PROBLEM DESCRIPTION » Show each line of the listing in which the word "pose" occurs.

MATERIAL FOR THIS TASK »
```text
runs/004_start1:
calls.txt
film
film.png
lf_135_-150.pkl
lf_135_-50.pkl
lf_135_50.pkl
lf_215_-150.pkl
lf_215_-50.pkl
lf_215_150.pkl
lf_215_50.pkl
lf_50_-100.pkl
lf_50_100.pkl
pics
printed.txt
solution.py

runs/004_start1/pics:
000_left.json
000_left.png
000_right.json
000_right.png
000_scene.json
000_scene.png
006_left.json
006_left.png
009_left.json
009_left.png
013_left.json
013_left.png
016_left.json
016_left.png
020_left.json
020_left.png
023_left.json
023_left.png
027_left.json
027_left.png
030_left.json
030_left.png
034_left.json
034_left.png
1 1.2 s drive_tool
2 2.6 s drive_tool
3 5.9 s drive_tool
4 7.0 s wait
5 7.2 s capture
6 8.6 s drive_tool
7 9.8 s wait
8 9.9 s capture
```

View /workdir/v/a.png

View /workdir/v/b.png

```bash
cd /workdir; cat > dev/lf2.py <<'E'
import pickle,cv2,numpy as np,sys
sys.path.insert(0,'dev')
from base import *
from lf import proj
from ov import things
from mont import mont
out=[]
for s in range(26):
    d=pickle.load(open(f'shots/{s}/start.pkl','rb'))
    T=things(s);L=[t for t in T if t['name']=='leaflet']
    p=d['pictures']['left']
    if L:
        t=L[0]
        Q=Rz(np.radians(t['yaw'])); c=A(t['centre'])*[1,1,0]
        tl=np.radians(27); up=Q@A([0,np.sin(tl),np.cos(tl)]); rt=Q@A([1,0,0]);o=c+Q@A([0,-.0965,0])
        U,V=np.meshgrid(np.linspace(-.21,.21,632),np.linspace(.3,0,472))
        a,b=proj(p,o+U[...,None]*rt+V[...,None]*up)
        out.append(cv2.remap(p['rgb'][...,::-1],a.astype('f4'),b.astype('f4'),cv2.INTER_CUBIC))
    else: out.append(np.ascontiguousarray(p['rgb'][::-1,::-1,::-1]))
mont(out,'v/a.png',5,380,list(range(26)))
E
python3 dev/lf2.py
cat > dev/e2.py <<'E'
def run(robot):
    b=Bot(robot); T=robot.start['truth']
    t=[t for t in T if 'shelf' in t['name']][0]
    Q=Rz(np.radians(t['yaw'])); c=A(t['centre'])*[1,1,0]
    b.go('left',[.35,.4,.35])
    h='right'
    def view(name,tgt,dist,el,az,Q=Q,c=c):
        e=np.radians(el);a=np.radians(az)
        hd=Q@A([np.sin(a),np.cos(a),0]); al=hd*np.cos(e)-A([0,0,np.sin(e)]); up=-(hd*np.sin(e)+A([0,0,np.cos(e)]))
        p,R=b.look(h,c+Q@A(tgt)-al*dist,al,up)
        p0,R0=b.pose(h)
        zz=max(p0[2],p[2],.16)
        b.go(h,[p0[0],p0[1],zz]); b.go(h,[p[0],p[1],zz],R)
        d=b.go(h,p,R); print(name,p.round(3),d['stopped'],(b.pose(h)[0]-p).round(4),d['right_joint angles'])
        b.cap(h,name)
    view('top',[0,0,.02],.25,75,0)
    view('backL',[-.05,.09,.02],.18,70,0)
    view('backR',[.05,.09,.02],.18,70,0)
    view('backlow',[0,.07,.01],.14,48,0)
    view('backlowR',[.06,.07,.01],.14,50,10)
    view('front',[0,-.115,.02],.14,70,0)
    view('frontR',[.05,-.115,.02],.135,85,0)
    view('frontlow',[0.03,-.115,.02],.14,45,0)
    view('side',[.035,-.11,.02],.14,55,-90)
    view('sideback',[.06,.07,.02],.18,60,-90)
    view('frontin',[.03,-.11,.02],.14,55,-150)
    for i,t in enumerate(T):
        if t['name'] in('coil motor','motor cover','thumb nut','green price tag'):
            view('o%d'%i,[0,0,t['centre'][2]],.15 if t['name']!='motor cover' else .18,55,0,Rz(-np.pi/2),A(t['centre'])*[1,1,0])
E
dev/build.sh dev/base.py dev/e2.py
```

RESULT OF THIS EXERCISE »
        p0,R0=b.pose(h)
        d=b.go(h,p,R); print(name,p.round(3),d['stopped'],(b.pose(h)[0]-p).round(4),d['right_joint angles'])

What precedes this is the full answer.